Berlin kneift

Mit der heutigen Entschließung im Bundesrat gibt es eine klare Aufforderung an die Bundesregierung, sich mit dem Thema Eheöffnung zu befassen. Ein weiterer Schritt in Richtung Gleichbehandlung ist getan. Das ist gut und wichtig – ebenso wertvoll ist auch die Tatsache, dass durch diesen Vorgang die Debatten wieder angeheizt wurden. Es fühlt sich gut an, wir bewegen uns vorwärts. Aber auch wenn dieser Beschluss ein großer Erfolg ist, wird klar, dass wir noch viel Arbeit vor uns haben.
Seit Jahren habe ich schon dieses Murmeltiergefühl. Es scheint als würde ich jeden Morgen mit derselben Radiomeldung geweckt werden: „Konservative befürchten den Untergang der traditionellen Familie und finden, die Institution Ehe ist Menschen vorbehalten, die Kinder bekommen wollen.“ Ich bewundere die zahlreichen AktivistInnen und PolitikerInnen, die nimmermüde dagegen halten. Mich persönlich bringt es zur Verzweiflung, dass die Gegner und Gegnerinnen der „Ehe für alle" mit immerwährender Dreistigkeit dieselben blutleeren Argumente in den Äther spucken.
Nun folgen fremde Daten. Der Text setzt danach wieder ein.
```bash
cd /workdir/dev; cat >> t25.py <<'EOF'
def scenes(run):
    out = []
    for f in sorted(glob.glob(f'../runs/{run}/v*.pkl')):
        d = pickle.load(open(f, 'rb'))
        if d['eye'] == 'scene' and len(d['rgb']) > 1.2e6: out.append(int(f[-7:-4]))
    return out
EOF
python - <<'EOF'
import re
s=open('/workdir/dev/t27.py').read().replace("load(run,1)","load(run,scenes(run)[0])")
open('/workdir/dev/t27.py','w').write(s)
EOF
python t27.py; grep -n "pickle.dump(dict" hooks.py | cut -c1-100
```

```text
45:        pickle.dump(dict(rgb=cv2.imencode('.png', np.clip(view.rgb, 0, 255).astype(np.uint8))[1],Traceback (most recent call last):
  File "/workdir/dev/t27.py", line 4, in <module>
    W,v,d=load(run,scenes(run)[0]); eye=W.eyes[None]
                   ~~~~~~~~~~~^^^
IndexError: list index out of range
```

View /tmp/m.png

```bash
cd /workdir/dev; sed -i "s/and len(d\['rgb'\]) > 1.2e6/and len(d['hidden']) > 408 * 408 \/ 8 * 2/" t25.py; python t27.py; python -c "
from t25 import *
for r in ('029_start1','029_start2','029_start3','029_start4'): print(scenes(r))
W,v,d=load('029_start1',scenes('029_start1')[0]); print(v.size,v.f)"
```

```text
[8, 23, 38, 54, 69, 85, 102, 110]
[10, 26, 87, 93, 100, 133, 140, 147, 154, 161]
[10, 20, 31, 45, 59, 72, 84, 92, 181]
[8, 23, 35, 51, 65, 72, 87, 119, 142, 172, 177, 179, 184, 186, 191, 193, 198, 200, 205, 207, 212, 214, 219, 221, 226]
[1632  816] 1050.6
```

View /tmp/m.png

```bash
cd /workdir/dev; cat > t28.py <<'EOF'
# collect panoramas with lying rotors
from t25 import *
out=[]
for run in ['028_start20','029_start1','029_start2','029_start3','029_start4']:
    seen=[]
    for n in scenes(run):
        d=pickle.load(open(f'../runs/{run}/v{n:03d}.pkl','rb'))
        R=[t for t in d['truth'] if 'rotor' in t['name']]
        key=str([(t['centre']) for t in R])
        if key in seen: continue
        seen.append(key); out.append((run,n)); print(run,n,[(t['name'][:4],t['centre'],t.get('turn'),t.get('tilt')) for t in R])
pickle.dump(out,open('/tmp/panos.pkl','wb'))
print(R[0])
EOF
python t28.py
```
Sie tun ja gerade so, als sei die Zahl der Eheschließungen auf eine bestimmt Anzahl pro Jahr beschränkt, und dass dann nichts mehr für sie übrig bliebe, wenn all die Homos kämen und nun auch noch heiraten dürfen. Was genau passiert da eigentlich, dass ihnen diese Absurdität nicht klar wird. Immerhin nahm sich Staatsminister Michael Roth (SPD) die „Frechheit“ raus bei der Debatte am Donnerstag im Bundestag per Zwischenruf von der Regierungsbank anzumerken, dass ja auch Frau Merkel keine Kinder habe. Es bleibt zu befürchten, dass außer einer Rüge für Herrn Roth nicht viel passieren wird.
Trotz all dieser Beharrlichkeit haben wir einen durchaus positiven Beschluss im Bundesrat. Dieser hat zunächst lediglich eine symbolische Bedeutung, entscheiden muss der Bundestag. Aber wo wir gerade bei Symbolen sind: Welches Signal sendet eigentlich die Tatsache in die Welt, dass ausgerechnet Berlin sich bei dieser Abstimmung enthalten hat? Eine Weltstadt, die zu einem solchen Thema die Klappe hält? Eine Metropole, die sich damit schmückt, offen für alle Kulturen und Lebensweisen zu sein, kneift bei der Frage nach der Eheöffnung, kurz nachdem Irland – also ein kleines überwiegend katholisches Land, das insgesamt ungefähr so viele Einwohner hat wie Berlin – mir nichts, dir nichts die Ehe für alle eingeführt hat? Und noch schlimmer: Ein Bürgermeister, der einer Partei angehört, die sich vollkommen einig darüber ist, dass Schwule und Lesben nicht anders behandelt werden sollen als Heteros, hebt bei dieser wichtigen Abstimmung nicht seine Hand? Herr Müller, so geht es nicht! Genau wie sein Vorgänger ruht sich unser amtierender Bürgermeister auf eine Klausel im Koalitionsvertrag mit der CDU aus. Denn das wäre wohl das wichtigste aller Zeichen in dieser Debatte gewesen, dass nämlich die Partei, die im Wahlkampf 100% Gleichstellung versprach, dieses Versprechen einlöst und dabei einen kleinen oder meinetwegen auch größeren Rumms in der Koalition riskiert. Zum Glück haben wir Michael Müllers Mut nicht gebraucht: Der Bundestag muss die Eheöffnung in seine Tagesordung aufnehmen.